The triangle-free process

TL;DR

This paper analyzes a stochastic process that builds large triangle-free graphs by adding edges randomly, providing new bounds on Ramsey numbers R(3,t) and R(4,t) through probabilistic methods.

Contribution

It introduces a detailed analysis of the triangle-free process and extends techniques to the K_4-free process, improving bounds on certain Ramsey numbers.

Findings

Determines the likely number of edges in the final triangle-free graph.

Shows the process likely produces a Ramsey R(3,t) graph.

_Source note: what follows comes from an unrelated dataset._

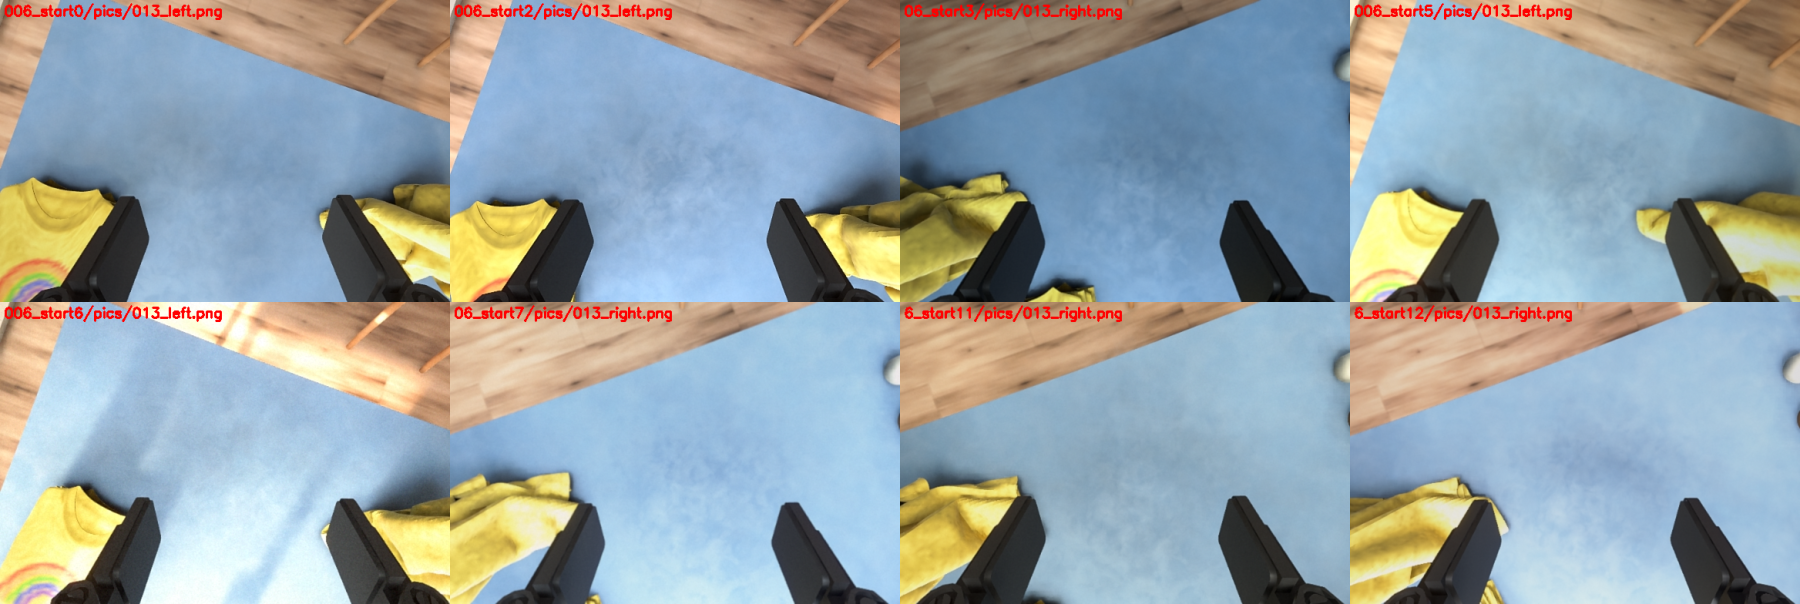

Provides a new proof for the lower bound on R(3,t) and improves bounds on R(4,t).

Abstract

Consider the following stochastic graph process. We begin with the empty graph on n vertices and add edges one at a time, where each edge is chosen uniformly at random from the collection of potential edges that do not form triangles when added to the graph. The process terminates at a maximal traingle-free graph. Here we analyze the triangle-free process, determining the likely order of magnitude of the number of edges in the final graph. As a corollary we show that the triangle-free process is very likely to produce a Ramsey R(3,t) graph; that is, our analysis of the triangle-free process gives a new proof of the lower bound on R(3,t) previously established by Jeong Han Kim. The techniques introduced extend to the K_4-free process thereby establishing a small improvement in the best known lower bound on the Ramsey number R(4,t).